Before running anything, /teach-impeccable collects your project context and saves it to .impeccable.md. Every command after that works from your actual project, not a generic average.


Uploaded image undefinedxundefined

2. Brand guidelines

This is not a third-party plugin. I built it directly with Claude using Anthropic's skill-creator and their documentation on how skills are structured.

The process: I described what the site was for, who it was for, what I wanted it to feel like. Pasted in references. Explained what I did not want. Claude drafted the SKILL.md. I edited until it was accurate.

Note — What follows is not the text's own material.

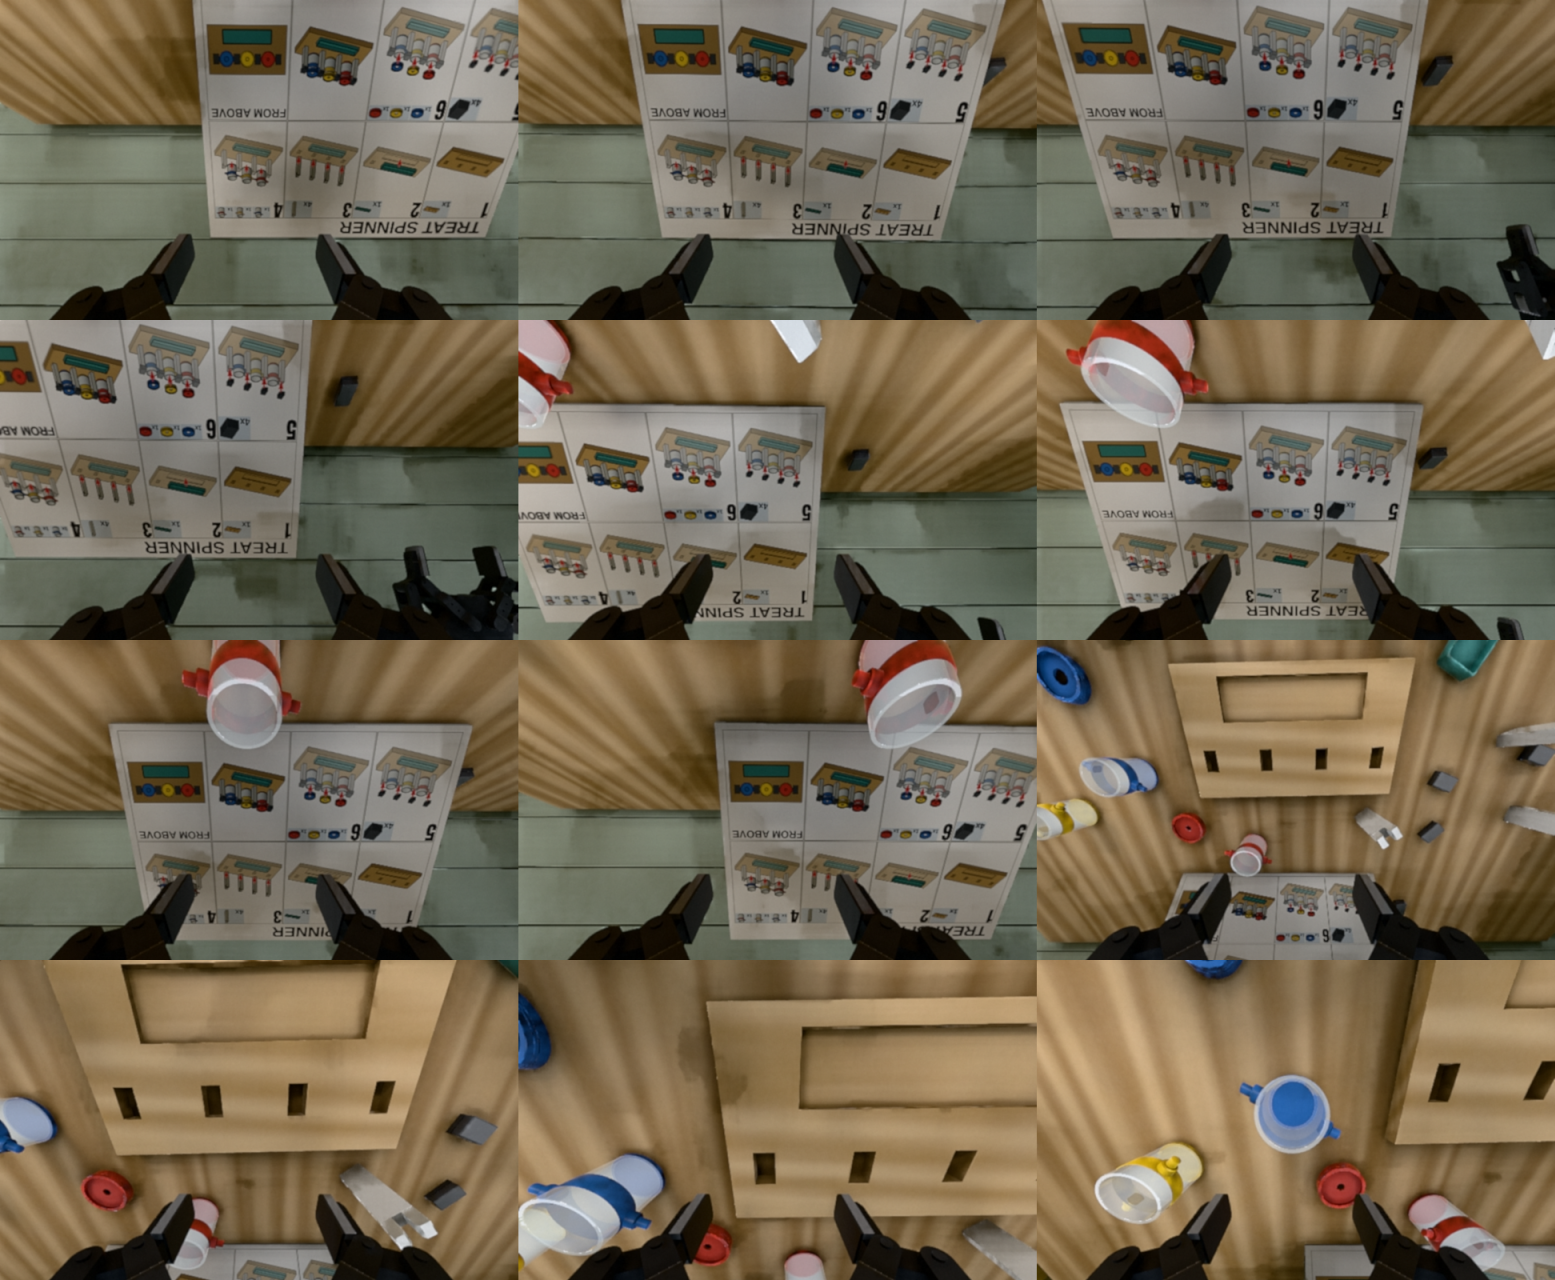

It needs to be a skill and not just a document because Claude has to load it actively. When it is writing microcopy, choosing between two layout directions, or deciding how much motion is appropriate, brand guidelines are the filter. Without it, every decision defaults to the statistical average of what Claude has seen. With it, decisions have a standard.


Uploaded image undefinedxundefined

3. Anthropic's frontend design

Install: /plugin marketplace add frontend-design inside Claude Code

Anthropic's official skill, sitting at 277,000 installs. The problem it solves has a name: distributional convergence. Models predict tokens from statistical patterns in training data, and safe design choices dominate that data. Without direction, Claude produces Inter font, purple gradient, card grids. Not wrong. Just forgettable.

The skill forces aesthetic commitment before a single line of code gets written. It asks what the interface is for, who uses it, what it should feel like, then executes deliberately across typography, color, motion, and layout. It also includes a hard anti-patterns list covering things like pure black without tinting, gray text on colored backgrounds, and bounce easing.

Invoke it with /frontend-design and describe what you want to build.


4. Interface Design

Install: /plugin marketplace add Dammyjay93/interface-design

This is the specification layer and the one that solves a problem the others do not: Claude forgets your design decisions between sessions. Every new conversation, it starts fresh. Which means without something persisting your decisions, every component is another opportunity for drift.

Interface Design fixes this by saving your system to .interface-design/system.md and loading it automatically at the start of every session. Spacing grid, color palette, depth strategy, border radius, component patterns. It also ships with six pre-defined design directions to start from, including Precision and Density for developer tools, Warmth and Approachability for consumer apps, and Data and Analysis for analytics interfaces.

The commands:

/interface-design:init scans your project, infers the product type, suggests a direction, and asks one question to confirm before saving anything.

/interface-design:audit <path> checks existing code against your saved system. This was the first thing I ran, to see exactly where and how far my components had drifted.

/interface-design:extract pulls design patterns from existing code into your system file, useful when inheriting decisions already baked into a codebase.

/interface-design:status shows the current saved system at any point.


The honest part

Building vibe-first got me somewhere real. A working site, live infrastructure, shipped product. I got some nice traction from it.

But there is a point where vibe becomes debt. For me it was the moment scaling meant every new page felt bolted on instead of native. The infrastructure held.

The skills do not erase that debt automatically. I still have to go back through existing components and bring them into spec. But now I am working against a defined standard, not guessing at what correct looks like.

The shift is not Claude doing more. It is Claude finally having something real to work from.